Evidentemente era possibilissimo, perché Walter divenne la vittima di un aspirante “commando brigatista” in quanto si era esposto scrivendo un famoso editoriale sul Corriere “Non sono samurai invincibili”, dopo l'irruzione dei carabinieri in via Fracchia a Genova in un covo delle Br. Quindi il movente era unico, scarno e quasi scontato.

 

E non c'entrava nulla la figura “fuori dal coro” di Tobagi, cattolico e socialista riformista”, oppositore del “compromesso storico” sul piano politico nazionale, ma soprattutto nella sue declinazioni opportunistiche, quasi volgari, all'interno di via Solferino e del sindacato dei giornalisti, dove lui era il presidente della “Lombarda”, cioè del più importante sindacato regionale dei giornalismo italiano.

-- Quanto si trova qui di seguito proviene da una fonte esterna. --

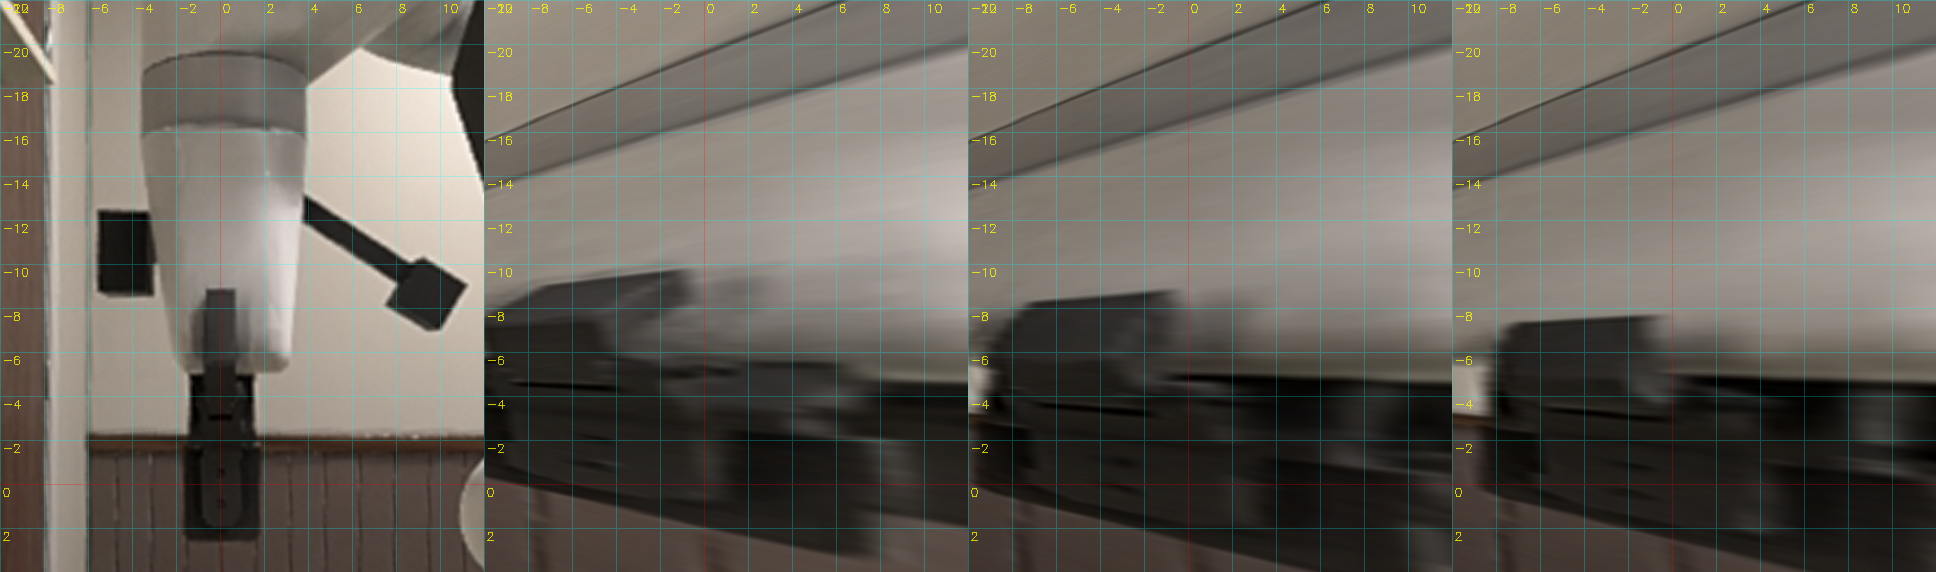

Eppure dopo la cattura dell'aspirante “commando brigatista”, il delitto Tobagi viene rinserrato in una sorta di “camicia di ferro” dalla quale è impossibile liberarsi. La generosità del generale Dalla Chiesa è anche una grande operazione militare, che frutta, con le confessioni del capo del “commando”, lo scardinamento di una rete terroristica importante. E spesso la logica militare ha il limite del risultato, implica uno scambio che riduce il terreno investigativo e quindi la stessa verità complessa.